Toutes ces actions sont soutenues par nos partenaires : la Fondation Heinrich Böll, la Fondation Ajial pour les Droits de l’Homme et l’Ambassade des Etats-Unis.

MAMOUN GHALLAB(2)

Où en est d’après vous l’opinion publique marocaine en termes d’adhésion et de prise de conscience des enjeux du développement durable ? Quelles seraient vos recommandations pour accentuer ce phénomène ?

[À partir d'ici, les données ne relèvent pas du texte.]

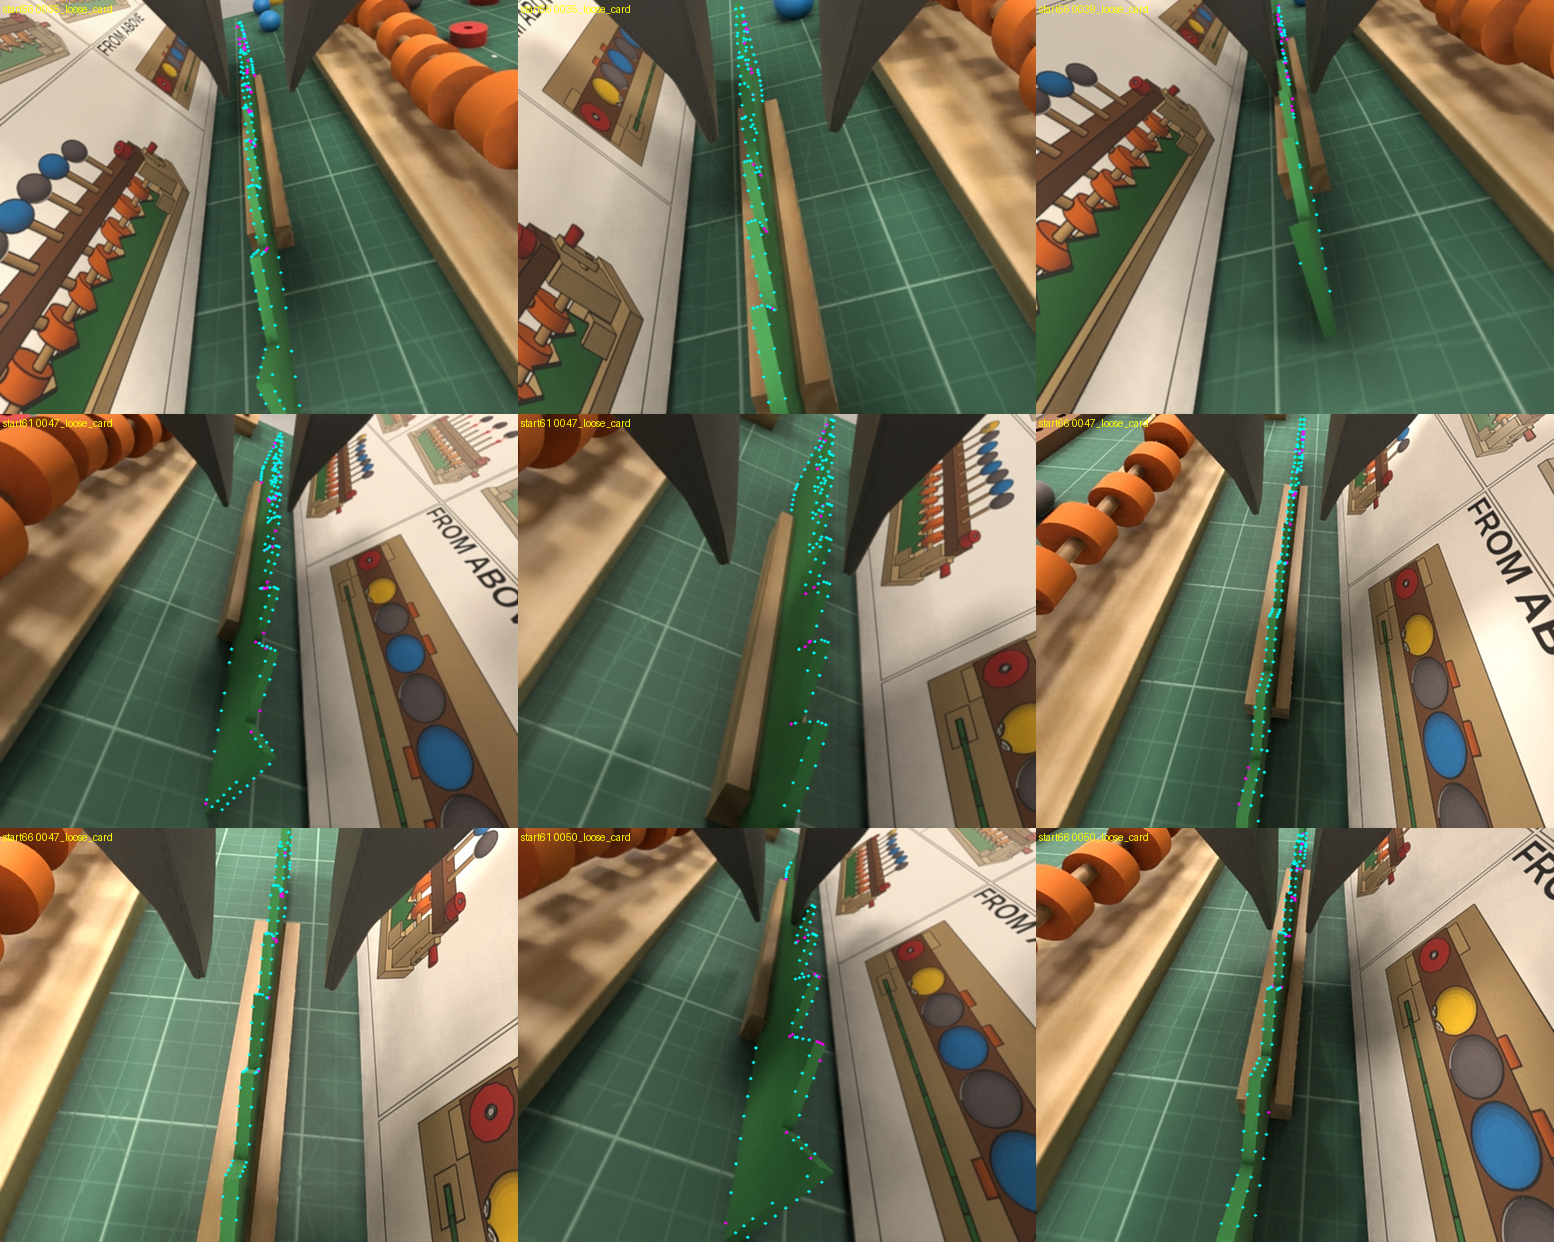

Il y a beaucoup à faire, mais je suis encore optimiste. Les Marocains ont l’avantage d’avoir encore dans notre mémoire collective certains gestes traditionnels qui sont cohérents avec les nouvelles exigences de protection de l’environnement. Il suffit de réveiller et revaloriser cette partie de notre culture et nous pourrons gagner plusieurs années dans le processus d’éducation environnementale.

Je pense aussi que les entreprises marocaines et les législateurs ont un fort rôle à jouer pour inciter à la mise à disposition des citoyens de produits plus respectueux de l’environnement. L’éducation est aussi un élément clé ! Vivement un vrai programme d’éducation citoyenne dans les écoles.